Priscila não respondeu e Lisbela a fitou com os olhos bem abertos.

— Seu marido já vai chegar.- disse Lisbela arrumando a mesa do jantar.

— Estou preocupado.- Ítalo demonstrou inquietação na mesa.

— Seu pai deve estar bem, estava de carro.- Priscila tentou acalmá-lo e se tranquilizar.

Anne chegou á cozinha junto de Andy e parecia haver algo de errado.

— Andy?- questionou Lisbela notando sua perna enfaixada. Priscila olhou para a perna dele – O que aconteceu Andy?- Lisbela se agachou e tocaria em sua perna quando ele se afastou.

— Não toque, está dolorido. O enfermeiro enfaixou depois que ele perfurou minha perna.

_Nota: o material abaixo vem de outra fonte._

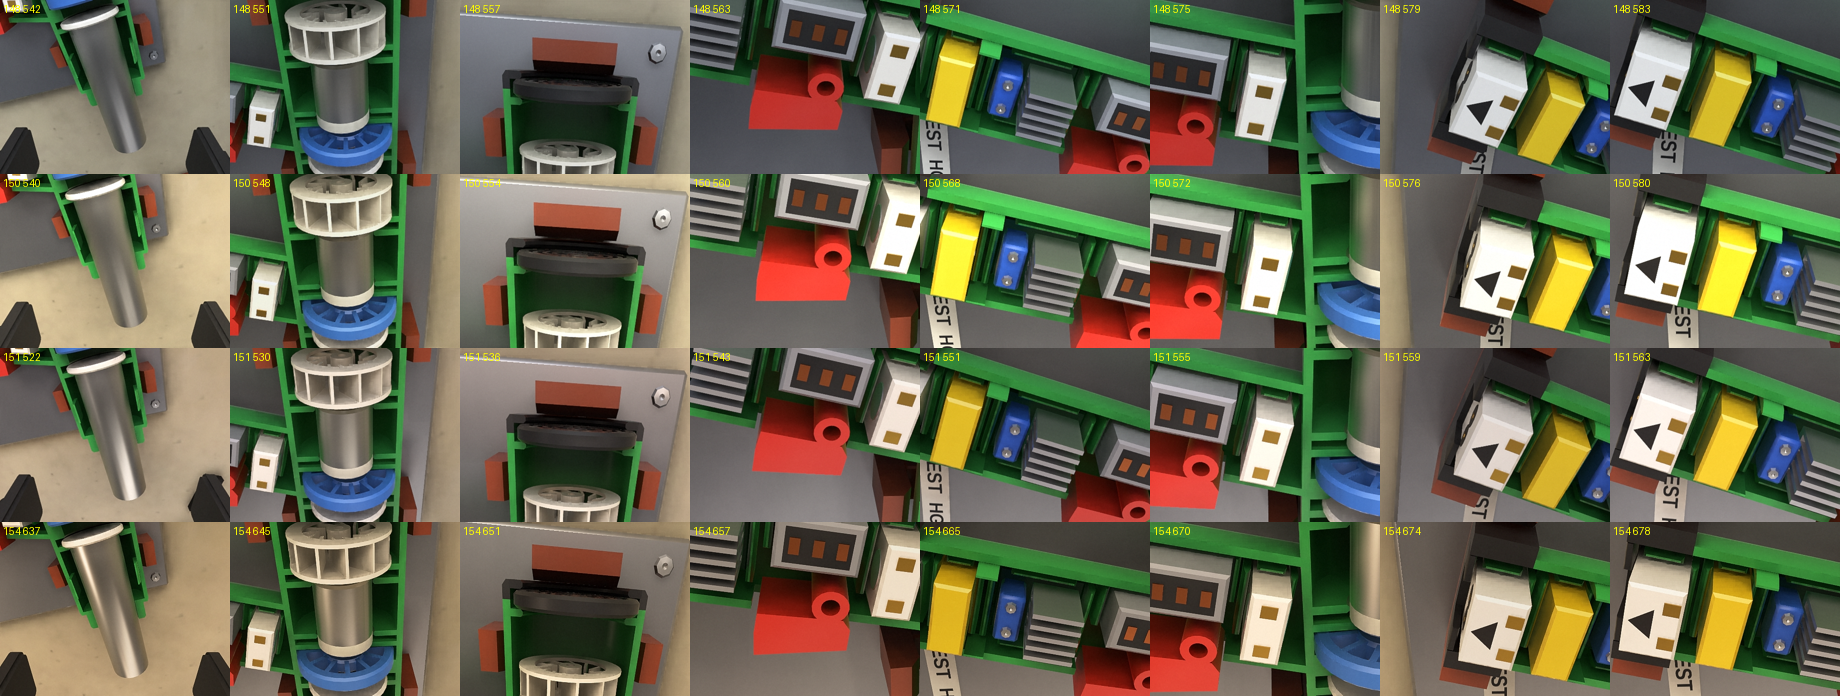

— Ele quem?- indagou Lisbela. Andy lançou um olhar para Ítalo e abaixou a cabeça em seguida.

— Eu não posso contar, ele está me ameaçando.- Andy simulava olhos aflitos.

— Você deve contar Andy.- incentivou Priscila assustada com aquele ato – Quem fez isso com você?

— Não posso falar, depois do jantar eu conto.- prometeu Andy lançando mais um olhar para Ítalo que permanecia calado – Eu prometo que vou contar.

— Machucou muito?- perguntou Lisbela.

— Não.- Andy parecia assustado.

— Seja quem for vai pagar pelo que fez. Nós vamos jantar e você vai contar essa história desde o início.

Andy balançou a cabeça positivamente e sentou na mesa para jantar. Anne o acompanhou.

— Coma mocinha.- Lisbela percebeu que Priscila nem tocava na comida.

— Eu vou comer.- Priscila estava muito preocupada quando escutou o som do veículo.

— Deve ser meu pai.- disse Ítalo sentindo-se aliviado.

— Espere aqui Ítalo, está chovendo.- Priscila mandou.

Lisbela fitou a mãe e filho na mesa e voltou a garfar o macarrão.

A maçaneta da porta girou. Vou tirar minha mulher daqui nem que isso custe a minha vida.Dérick abriu a porta. Seja quem ela for, eu vou desmascará-la. Dérick chegou na entrada da cozinha.

— Pai?- Ítalo se assustou ao ver o estado em que ele se encontrava.

— Dérick, o que aconteceu?- Priscila estava atônita.

Dérick estava encharcado, os cabelos escorridos para trás e pálido como um cadáver. A faca em sua mão escorria gotas da chuva no chão. Andy levantou com tudo derrubando um copo de vidro da mesa e deixando em estilhaços no chão.

— Maldoso.- Andy gritou quando Lisbela o segurou – Monstro! Maldoso!

— O que foi Andy?- questionou Lisbela quando os olhos de Dérick se acenderam.

— Foi aquela mãe!- disse em voz alta – Foi aquela faca que ele tentou cravar no meu pé.

Ítalo arregalou os olhos. Anne estava inerte. Lisbela forçou o olhar para a faca,úmida reluzia. Priscila não conseguia acreditar.

— O quê?- indagou olhando assustada para o marido.

Dérick parecia ter levado um novo choque. A faca tremia em mãos quando seu rosto envidraçou.